Cisjordânia: 72 mil famílias necessitam urgentemente de assistência agrícola de emergência

Mais de 72 000 famílias de agricultores e pastores na Cisjordânia – quase dois terços de todas as famílias agrícolas – necessitam urgentemente de assistência agrícola de emergência, segundo um novo levantamento publicado pela Organização das Nações Unidas para a Alimentação e Agricultura (FAO). O estudo revela que cerca de 90% das famílias agrícolas da região sofreram perdas de rendimento devido à queda acentuada na produção e venda de culturas e animais.

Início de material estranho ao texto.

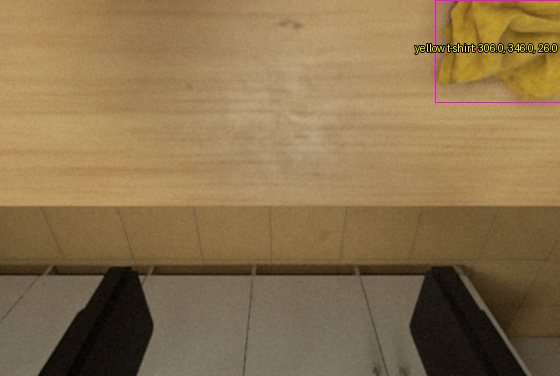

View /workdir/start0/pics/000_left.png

O inquérito, realizado entre julho e agosto de 2025, mostra que a agricultura continua a ser um pilar vital para a segurança alimentar e a subsistência. Das cerca de 700 000 famílias residentes na Cisjordânia, estima-se que 115 000 dependem diretamente da agricultura para o seu sustento. Segundo Rein Paulsen, Diretor do Escritório de Emergências e Resiliência da FAO, “as famílias agrícolas precisam urgentemente de apoio, tanto em dinheiro como em géneros, para mitigar os impactos da violência, da crise económica e da perda quase generalizada de rendimento”.

O levantamento sublinha ainda os desafios enfrentados pelas famílias rurais: quase 90% experienciaram pelo menos um choque grave, como conflitos e violência, aumento do custo de vida e perda de emprego. Muitos dependiam de trabalhos fora da agricultura, incluindo em Israel ou nas colónias, dos quais 91% perderam o emprego após o início do conflito. Além disso, existem restrições de acesso à água, limitações de movimento e dificuldades em obter insumos agrícolas e combustível a preços acessíveis.

Apesar das dificuldades, a agricultura continua a ser uma via eficaz para assegurar comida e rendimento. Paulsen reforça que apoios imediatos em sementes, fertilizantes, culturas resistentes à seca, kits veterinários, tanques de água, abrigos para animais e equipamentos de processamento de laticínios são essenciais para sustentar meios de subsistência e proteger os ativos produtivos. A FAO apela ainda ao acesso humanitário irrestrito e ao financiamento suficiente para evitar que estas famílias caiam ainda mais na crise.